Запах умиротворил Аршака Гнуни. Он даже помог рыжему отыскать две жестянки вместо тарелок и принял из рук его благоухающую порцию блюда, которое рыжий назвал «классическим». Оба начали есть, наслаждаясь едой.

— Кузьмин тогда правду сказал. Нет «труда вообще». Вот сейчас, при советской системе, я на месте, я вправе трудиться счастливо, я не стыжусь страстно любить труд, я смею расточать себя, сколько сил хватит. И во мне все шлюзы подняты, потоком бьет сила. Кажется, хватит энергии на всю работу в Советской стране. Жадность необъятная — так сразу и стал бы зараз землю копать, камни класть, станок заводить, на сцене петь, детей учить, чертежи делать, в газете писать, булки печь.

— Может, и картины мои писать?

— И картины ваши писать. Тут, знаете, тоже все очень просто. Мы с вами из класса бывших людей, живших на прибавочную стоимость. Нас с детства не приучили уважать главные потребности человечества. Потому и мудрим мы, и путаем, и вообще не то и не так ищем. А ведь искусство — уменье видеть основные потребности человеческие, коснуться их до корней. Тогда и само искусство становится потребностью.

— Ну, а что вы считаете этой вашей главной потребностью, позвольте спросить? Хлеб, спанье, детей рожать?

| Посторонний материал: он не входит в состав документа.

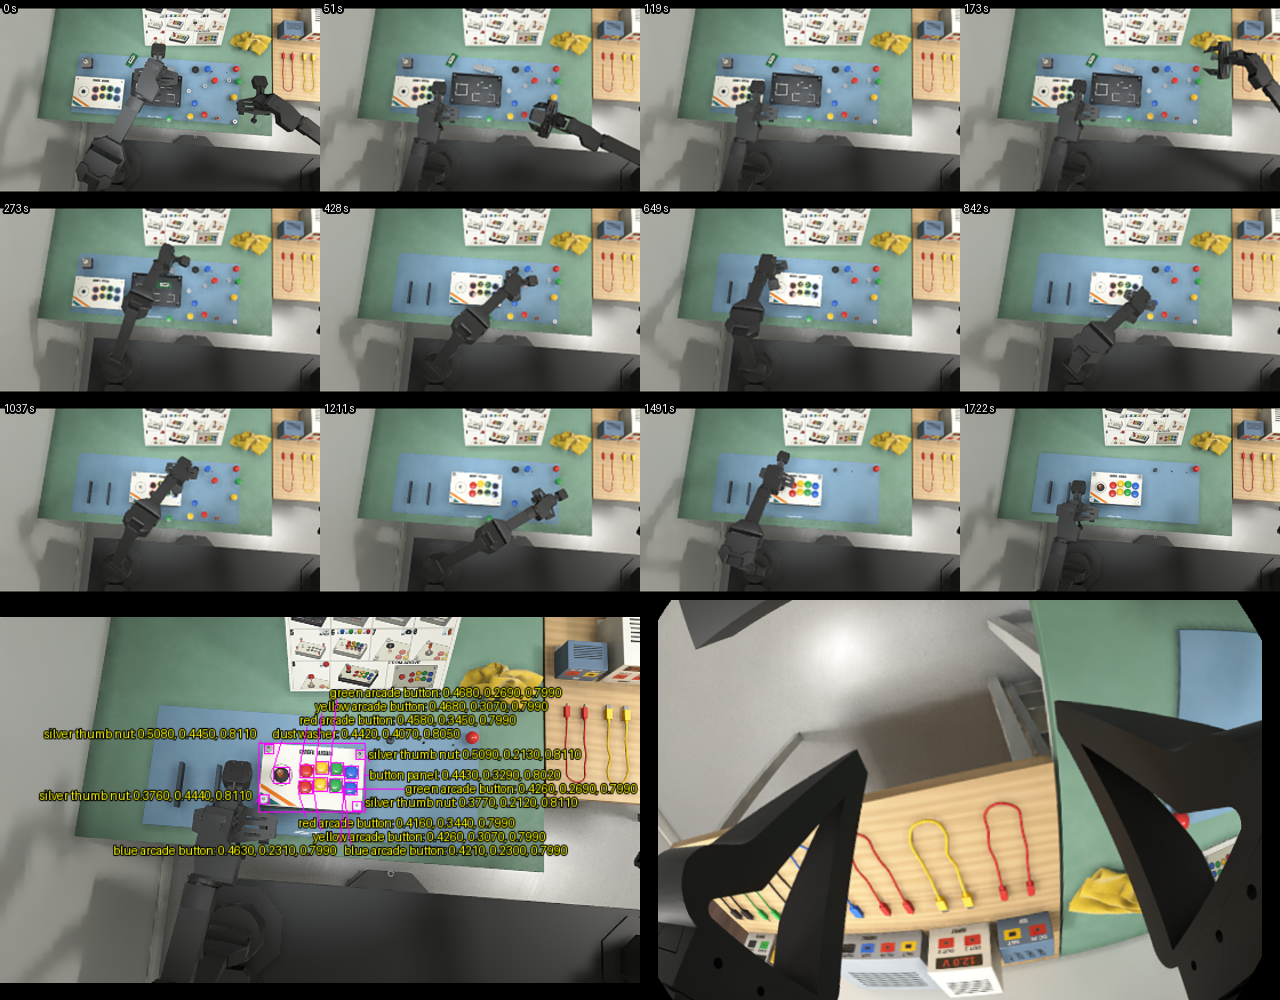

— Вы, кажется, думаете, что все это очень плохо? — с удивлением спросил рыжий. — И еще, может быть, думаете — оно «устарело», стало банальным? А как же у Гете: «Лишь тот имеет право на свободу, кто завоевывает каждый день ее»? Или: «Тому вас не познать, о силы всеблагие, кто никогда свой хлеб в слезах не ел»? Это ведь не просто так сказано, это конечный итог длинной жизни мудрого человека. Хлеб — значит труд, спанье — это отдых, дети — это любовь… И еще — борьба, познанье, творчество, дружба… — Тут рыжий как–то интимней подвинулся к художнику, словно сконфуженный слишком большой теплотой, зазвучавшей сейчас в голосе его. — Люди, ей–богу, лучше, чем о них думают. Люди всегда хотят настоящего. Возьмите хоть нас с вами — знакомы два часа, встретились на улице, по имени друг друга едва знаем, а вы привели меня в гости к себе, и говорим мы о самых для нас дорогих вещах.

— Скажите честно: считаете вы меня бездарным? — неожиданно спросил Аршак.

— Нет, я думаю — вы талантливы. Но вы еще неверно, не так живете. И потому не нашли дороги.

— Как так — неверно живу? Я искренен. Я не нарочно, я не могу иначе.

Это был самый последний аргумент в арсенале художника–лефа. К собственному удивлению, он произнес его без жара, без прежней строптивости.

— Удивительное дело, — в раздумье ответил рыжий, — когда речь идет о росте врача или инженера, человек определенно считает, что переходит от незнания к знанию, двигается, меняется, совершенствуется. Он считает положительным, что еще вчера думал так, а уже сегодня думает иначе. А вот начнешь говорить с художником — «я так устроен», «я иначе не могу», «я искренен». Да вы что — окаменели раз навсегда? Уверены, что это — вы окончательный? А учиться — ну хотя бы нашей новой жизни? Хотя бы по газете, — в газету вы, между прочим, заглядываете? И потом — задайте себе внутренне, без свидетелей, вопрос, что вам дороже, натура или манера, предмет вашей работы или заранее предрешенный подход к ней? Да и сами ли вы еще нашли эту манеру, выстрадали этот подход — тоже еще вопрос. Ни в чем нет столько подражательности, сколько в оригинальничанье, и, честное слово, легче всегда подражать именно оригинальному!

— Одно я вам заявляю, — дремотно пробормотал художник, — ахровцы — ерунда. Серятина. Мерзость. Не признаю. — От солнца или от еды, но его уже разморило и стало клонить ко сну.

— Это — пожалуйста! — согласился и рыжий. Задремывал и он, клоня на руку рыжую голову, по которой сейчас бегал пламенный зайчик солнца.